Some important things to note:
- You can only see faces which point in your direction. Any faces which are pointing the other way (eg faces 2 and 0 in the pictures above) are not visible until you walk to the other side of the block (as per faces 4 and 5 above).
- You need to override isOpaqueCube() to return false, otherwise the adjacent faces of adjacent blocks won't be rendered properly, for example see below. For more information on the various effects of isOpaqueCube, see here.
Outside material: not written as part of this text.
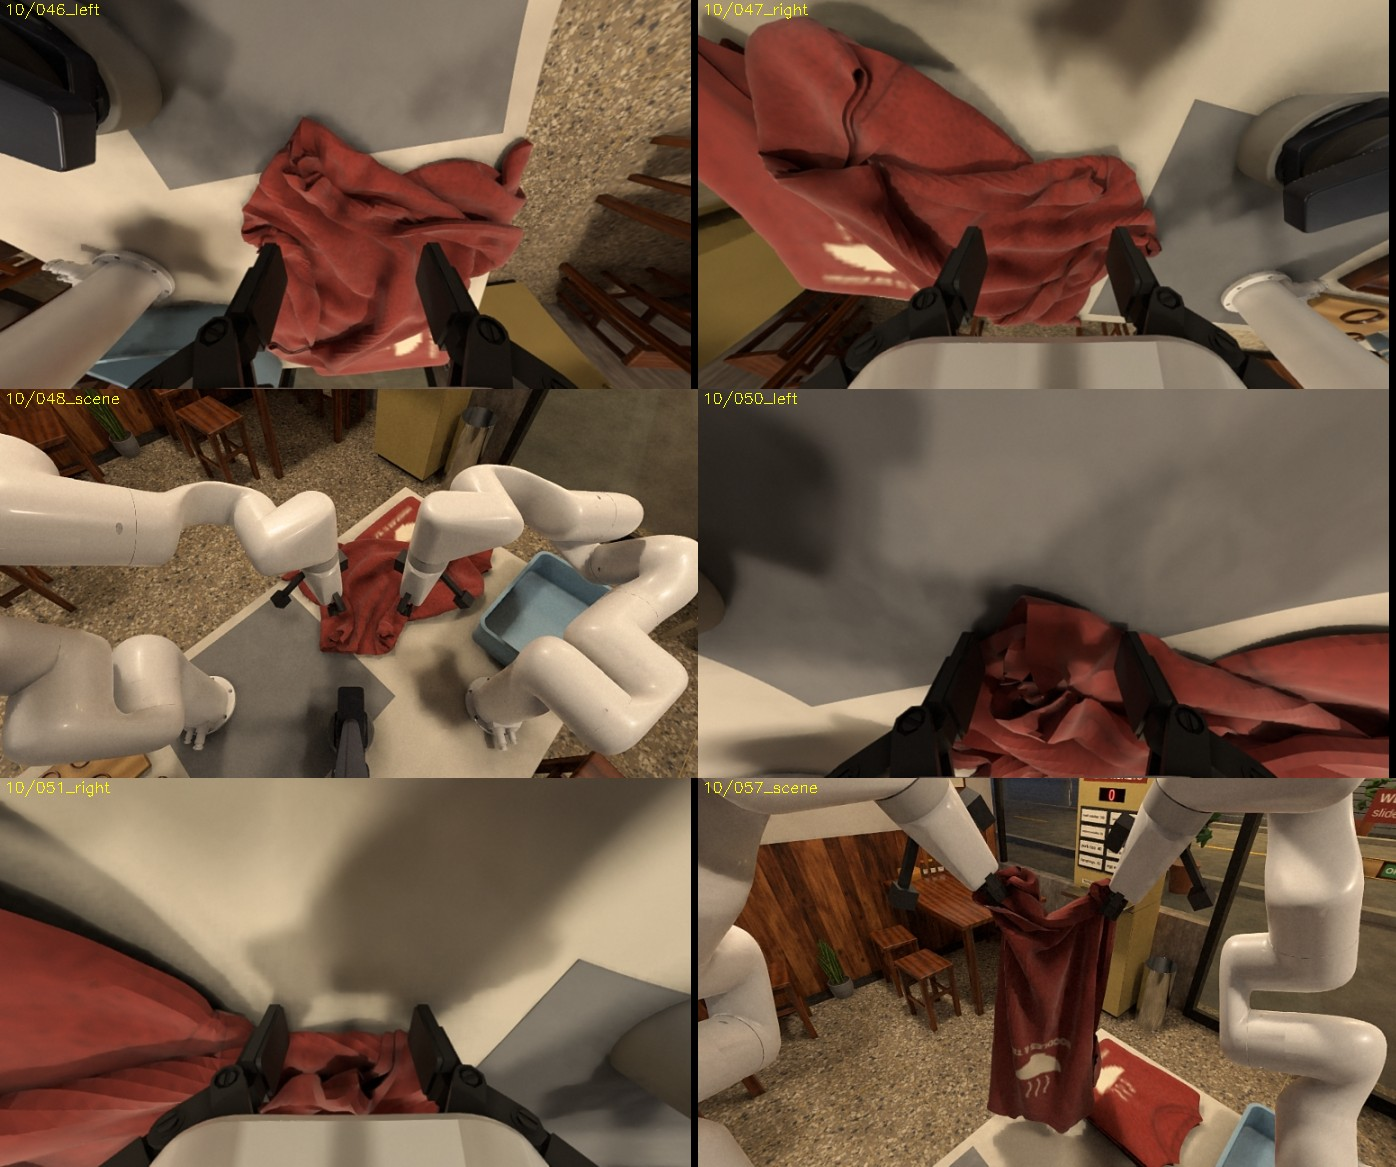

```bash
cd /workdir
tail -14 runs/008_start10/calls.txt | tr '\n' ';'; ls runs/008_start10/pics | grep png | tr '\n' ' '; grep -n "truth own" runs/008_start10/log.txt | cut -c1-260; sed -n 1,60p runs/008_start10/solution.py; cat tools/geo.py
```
isOpaqueCube returns true - grass under the block is not rendered |
- The transparency is either on or off - a pixel is either fully transparent or fully opaque. For exampe - if your alpha channel has 50% transparency, it will be treated as opaque.
- pass 0 (all pixels either "opaque" or "fully transparent"), back faces not rendered
- pass 1 (0 - 100% transparency; back faces visible).
Ice rendered in pass 1 (left) or pass 0 (right). |
If our example cube is converted to have a striped alpha channel on the "2" face, i.e. from top to bottom 0%, 25%, 50%, 75%:
then it renders as follows in the two different passes:
Pass 0 render (left) vs pass 1 render (right) |
The key differences are:
- Pass 1 renders 25%, 50%, 75% transparency as partially transparent.
- The back faces (eg 3) are visible in pass 1
It is possible to render a block in both passes, but this is not generally useful.
If multiple transparent blocks are placed next to each other, the internal faces are all visible (the two "4" faces in the picture below). This is different from (for example) glass and ice, where these "internal faces" are not shown.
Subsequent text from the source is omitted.